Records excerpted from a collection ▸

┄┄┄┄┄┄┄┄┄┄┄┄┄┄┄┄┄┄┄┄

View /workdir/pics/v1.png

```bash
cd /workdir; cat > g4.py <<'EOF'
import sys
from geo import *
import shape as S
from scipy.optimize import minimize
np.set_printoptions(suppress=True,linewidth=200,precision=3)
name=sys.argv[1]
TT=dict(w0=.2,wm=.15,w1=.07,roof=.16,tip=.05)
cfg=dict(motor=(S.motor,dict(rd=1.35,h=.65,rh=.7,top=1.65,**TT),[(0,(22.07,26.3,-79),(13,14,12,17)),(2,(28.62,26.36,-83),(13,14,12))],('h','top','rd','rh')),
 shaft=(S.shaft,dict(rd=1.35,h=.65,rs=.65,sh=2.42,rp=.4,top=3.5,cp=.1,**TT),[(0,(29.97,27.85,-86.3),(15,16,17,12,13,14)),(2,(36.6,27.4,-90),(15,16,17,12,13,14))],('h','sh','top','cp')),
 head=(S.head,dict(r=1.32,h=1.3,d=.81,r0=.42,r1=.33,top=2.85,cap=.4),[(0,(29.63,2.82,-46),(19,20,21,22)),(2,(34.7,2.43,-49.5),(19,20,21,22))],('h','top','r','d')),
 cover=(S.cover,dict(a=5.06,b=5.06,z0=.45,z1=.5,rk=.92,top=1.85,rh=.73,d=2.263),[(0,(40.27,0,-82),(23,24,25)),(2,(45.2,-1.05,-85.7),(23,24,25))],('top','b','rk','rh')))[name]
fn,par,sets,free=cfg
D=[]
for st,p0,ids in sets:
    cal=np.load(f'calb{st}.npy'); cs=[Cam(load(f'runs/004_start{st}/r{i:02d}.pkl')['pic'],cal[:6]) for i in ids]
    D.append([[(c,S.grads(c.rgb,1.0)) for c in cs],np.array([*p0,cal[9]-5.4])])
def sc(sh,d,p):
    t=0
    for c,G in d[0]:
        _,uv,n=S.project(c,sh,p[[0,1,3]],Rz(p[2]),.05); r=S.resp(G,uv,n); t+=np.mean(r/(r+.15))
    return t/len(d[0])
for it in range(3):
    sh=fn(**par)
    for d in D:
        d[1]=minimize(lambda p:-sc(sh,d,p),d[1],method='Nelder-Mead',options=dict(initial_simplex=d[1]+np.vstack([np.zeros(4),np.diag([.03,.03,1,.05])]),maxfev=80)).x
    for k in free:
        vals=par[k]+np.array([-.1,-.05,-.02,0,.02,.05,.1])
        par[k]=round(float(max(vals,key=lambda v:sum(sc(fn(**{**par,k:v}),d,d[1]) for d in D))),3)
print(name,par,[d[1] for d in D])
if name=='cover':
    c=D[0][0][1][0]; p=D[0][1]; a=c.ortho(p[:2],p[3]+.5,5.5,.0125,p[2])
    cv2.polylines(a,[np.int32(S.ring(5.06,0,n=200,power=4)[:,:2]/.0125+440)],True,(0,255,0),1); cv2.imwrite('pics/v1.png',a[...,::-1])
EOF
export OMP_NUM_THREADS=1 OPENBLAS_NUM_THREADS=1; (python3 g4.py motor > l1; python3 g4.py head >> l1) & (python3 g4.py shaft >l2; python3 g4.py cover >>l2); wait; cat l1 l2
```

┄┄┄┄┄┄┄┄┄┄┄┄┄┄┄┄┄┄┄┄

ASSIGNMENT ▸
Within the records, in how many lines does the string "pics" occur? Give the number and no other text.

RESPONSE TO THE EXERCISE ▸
2